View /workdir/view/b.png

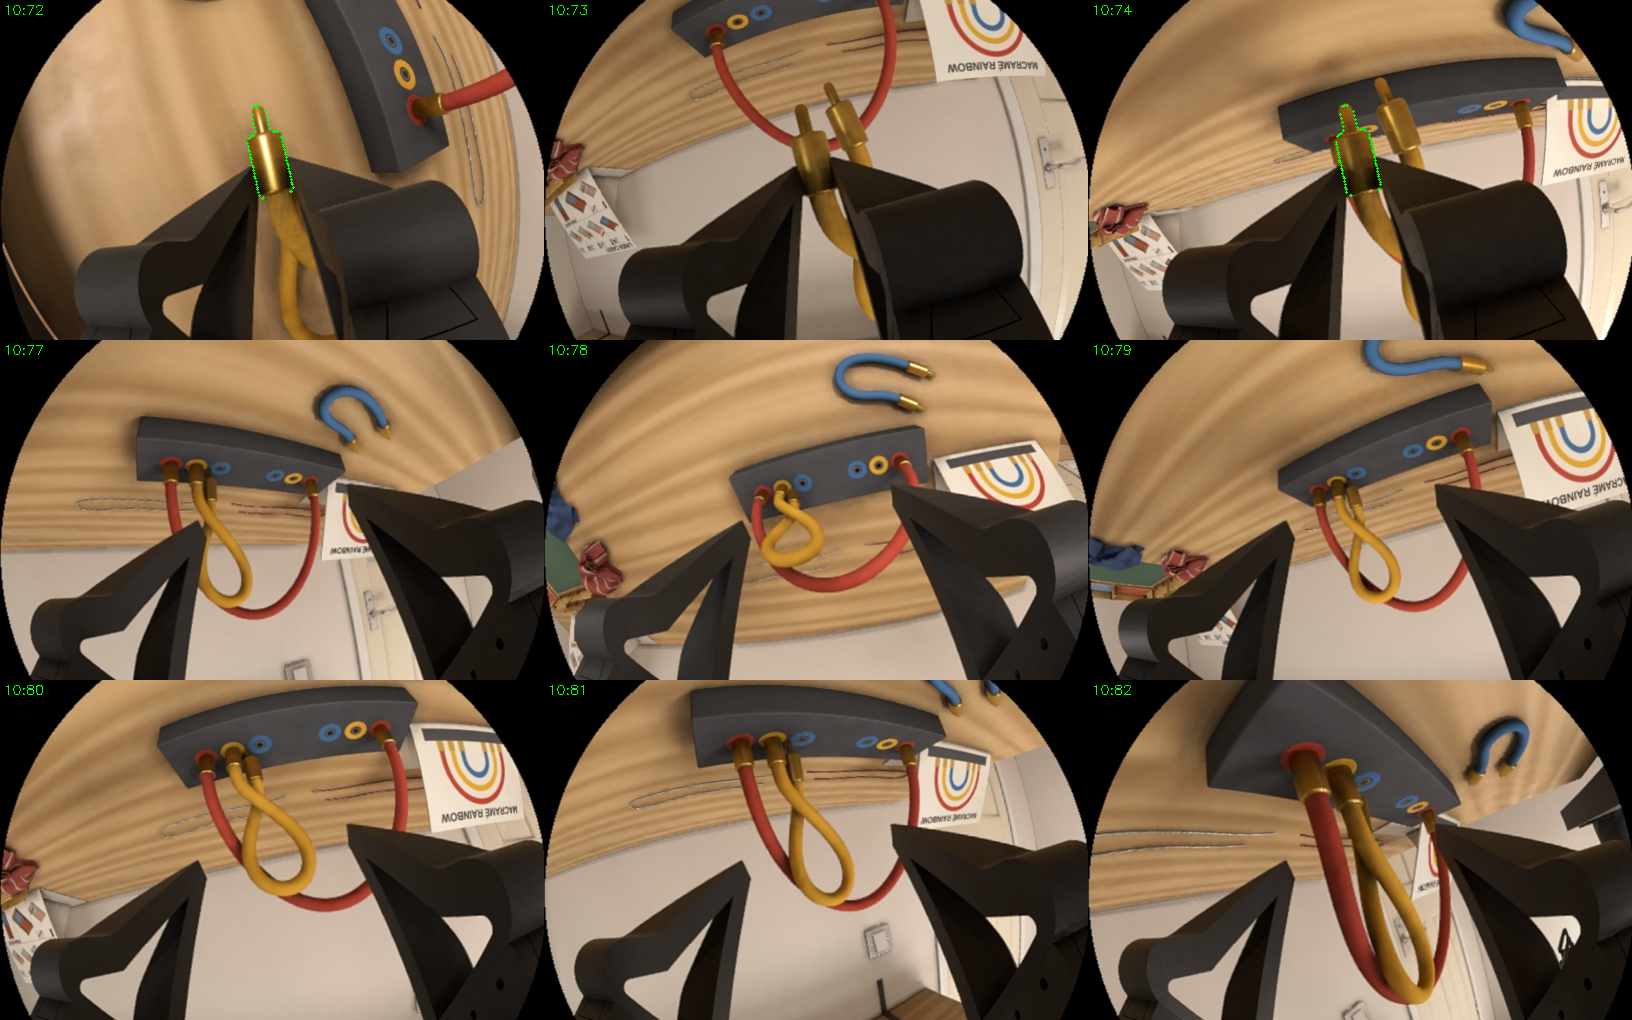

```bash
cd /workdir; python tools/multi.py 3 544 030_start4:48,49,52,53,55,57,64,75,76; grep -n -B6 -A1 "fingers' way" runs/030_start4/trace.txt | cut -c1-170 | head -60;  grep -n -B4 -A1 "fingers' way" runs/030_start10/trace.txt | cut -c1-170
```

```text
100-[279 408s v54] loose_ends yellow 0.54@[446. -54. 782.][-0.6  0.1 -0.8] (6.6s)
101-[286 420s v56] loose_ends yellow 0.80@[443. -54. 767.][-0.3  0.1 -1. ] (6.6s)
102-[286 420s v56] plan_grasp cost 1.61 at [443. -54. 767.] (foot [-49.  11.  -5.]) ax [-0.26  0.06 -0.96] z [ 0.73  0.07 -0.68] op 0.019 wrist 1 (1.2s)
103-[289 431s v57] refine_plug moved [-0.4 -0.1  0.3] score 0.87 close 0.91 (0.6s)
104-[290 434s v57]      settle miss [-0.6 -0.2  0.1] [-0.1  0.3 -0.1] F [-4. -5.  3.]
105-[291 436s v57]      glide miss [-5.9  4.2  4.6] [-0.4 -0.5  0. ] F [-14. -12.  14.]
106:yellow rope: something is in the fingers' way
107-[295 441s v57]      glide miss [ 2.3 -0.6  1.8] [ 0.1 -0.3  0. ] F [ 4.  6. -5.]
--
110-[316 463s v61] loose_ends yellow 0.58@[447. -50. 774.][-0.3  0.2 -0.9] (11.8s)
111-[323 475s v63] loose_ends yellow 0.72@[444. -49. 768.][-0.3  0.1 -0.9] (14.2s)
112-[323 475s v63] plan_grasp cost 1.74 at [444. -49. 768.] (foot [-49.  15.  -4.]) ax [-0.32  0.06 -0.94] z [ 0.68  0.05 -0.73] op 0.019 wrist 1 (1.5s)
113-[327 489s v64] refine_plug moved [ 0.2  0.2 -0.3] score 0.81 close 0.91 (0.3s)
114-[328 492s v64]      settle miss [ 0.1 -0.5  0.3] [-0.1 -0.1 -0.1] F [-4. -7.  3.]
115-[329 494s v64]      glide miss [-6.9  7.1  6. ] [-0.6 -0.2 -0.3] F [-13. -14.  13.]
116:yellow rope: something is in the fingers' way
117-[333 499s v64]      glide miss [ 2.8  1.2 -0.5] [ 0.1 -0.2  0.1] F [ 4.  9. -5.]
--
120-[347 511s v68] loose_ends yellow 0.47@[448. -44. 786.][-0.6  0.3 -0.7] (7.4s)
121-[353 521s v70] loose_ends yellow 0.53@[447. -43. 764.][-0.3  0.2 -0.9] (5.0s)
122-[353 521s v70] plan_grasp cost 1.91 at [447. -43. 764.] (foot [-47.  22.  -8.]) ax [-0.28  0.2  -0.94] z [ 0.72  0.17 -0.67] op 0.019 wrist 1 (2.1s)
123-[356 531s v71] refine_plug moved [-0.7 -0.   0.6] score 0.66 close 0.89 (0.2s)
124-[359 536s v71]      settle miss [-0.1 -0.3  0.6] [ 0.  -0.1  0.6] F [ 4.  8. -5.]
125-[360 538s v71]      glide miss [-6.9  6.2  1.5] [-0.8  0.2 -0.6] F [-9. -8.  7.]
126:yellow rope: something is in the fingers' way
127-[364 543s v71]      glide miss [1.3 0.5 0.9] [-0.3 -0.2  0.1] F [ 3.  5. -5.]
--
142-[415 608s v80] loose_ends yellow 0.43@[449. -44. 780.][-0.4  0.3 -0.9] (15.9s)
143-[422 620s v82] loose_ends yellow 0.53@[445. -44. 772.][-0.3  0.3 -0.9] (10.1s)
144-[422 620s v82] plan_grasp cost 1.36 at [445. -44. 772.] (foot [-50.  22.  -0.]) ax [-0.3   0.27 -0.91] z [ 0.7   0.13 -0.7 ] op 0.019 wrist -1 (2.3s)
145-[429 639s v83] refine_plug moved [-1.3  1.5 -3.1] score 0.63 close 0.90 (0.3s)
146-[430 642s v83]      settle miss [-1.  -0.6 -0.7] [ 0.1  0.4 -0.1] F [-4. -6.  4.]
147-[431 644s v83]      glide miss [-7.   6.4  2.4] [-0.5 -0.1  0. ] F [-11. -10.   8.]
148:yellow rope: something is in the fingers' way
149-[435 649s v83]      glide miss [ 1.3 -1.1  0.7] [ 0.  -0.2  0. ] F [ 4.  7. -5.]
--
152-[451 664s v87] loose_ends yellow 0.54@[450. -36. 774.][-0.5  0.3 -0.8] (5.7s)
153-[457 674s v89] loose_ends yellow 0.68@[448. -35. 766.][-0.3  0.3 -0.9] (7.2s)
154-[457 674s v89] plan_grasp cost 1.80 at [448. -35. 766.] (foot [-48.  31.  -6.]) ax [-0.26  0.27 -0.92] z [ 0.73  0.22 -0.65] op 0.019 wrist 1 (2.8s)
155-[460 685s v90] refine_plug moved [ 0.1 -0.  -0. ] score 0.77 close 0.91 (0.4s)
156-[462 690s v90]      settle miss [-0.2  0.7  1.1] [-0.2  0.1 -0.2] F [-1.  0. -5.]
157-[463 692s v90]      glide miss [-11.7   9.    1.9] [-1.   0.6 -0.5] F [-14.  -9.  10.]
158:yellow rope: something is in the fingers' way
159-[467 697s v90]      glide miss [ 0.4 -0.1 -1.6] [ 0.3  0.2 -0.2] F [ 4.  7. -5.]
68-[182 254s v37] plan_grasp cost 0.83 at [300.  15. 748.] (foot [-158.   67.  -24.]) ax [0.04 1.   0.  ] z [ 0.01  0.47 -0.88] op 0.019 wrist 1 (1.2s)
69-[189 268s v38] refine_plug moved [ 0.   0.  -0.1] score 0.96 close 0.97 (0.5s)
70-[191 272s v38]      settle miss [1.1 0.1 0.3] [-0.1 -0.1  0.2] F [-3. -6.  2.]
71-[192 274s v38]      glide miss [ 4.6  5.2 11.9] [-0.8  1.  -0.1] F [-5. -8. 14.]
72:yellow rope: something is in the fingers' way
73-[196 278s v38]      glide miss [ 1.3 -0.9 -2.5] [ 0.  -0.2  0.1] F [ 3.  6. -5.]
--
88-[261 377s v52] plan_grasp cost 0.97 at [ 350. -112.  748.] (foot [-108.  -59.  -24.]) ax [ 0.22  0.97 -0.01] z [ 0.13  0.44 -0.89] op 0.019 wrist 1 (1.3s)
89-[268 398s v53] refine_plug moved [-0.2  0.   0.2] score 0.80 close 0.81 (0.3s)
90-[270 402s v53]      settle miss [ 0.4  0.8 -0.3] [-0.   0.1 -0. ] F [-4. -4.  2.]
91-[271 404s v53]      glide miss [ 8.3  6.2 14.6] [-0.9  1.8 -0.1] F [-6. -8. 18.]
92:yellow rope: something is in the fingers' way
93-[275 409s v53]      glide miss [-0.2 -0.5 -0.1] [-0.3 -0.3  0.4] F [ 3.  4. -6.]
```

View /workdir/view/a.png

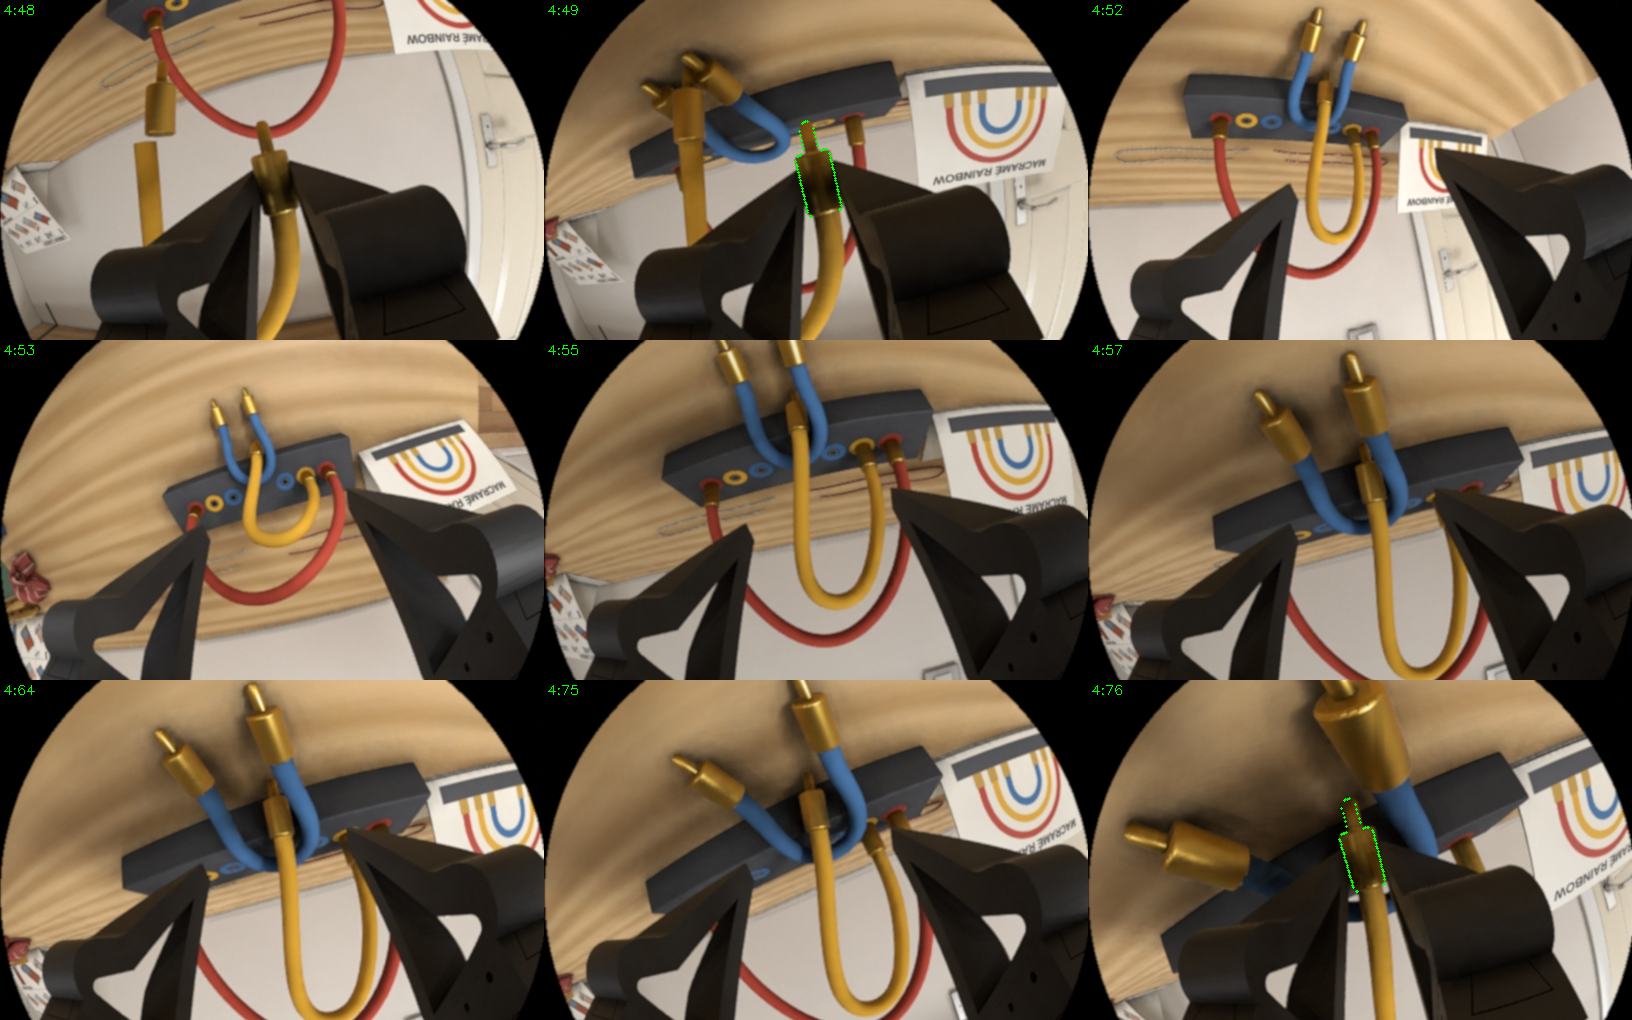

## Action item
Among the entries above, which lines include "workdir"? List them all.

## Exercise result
View /workdir/view/b.png
cd /workdir; python tools/multi.py 3 544 030_start4:48,49,52,53,55,57,64,75,76; grep -n -B6 -A1 "fingers' way" runs/030_start4/trace.txt | cut -c1-170 | head -60;  grep -n -B4 -A1 "fingers' way" runs/030_start10/trace.txt | cut -c1-170
View /workdir/view/a.png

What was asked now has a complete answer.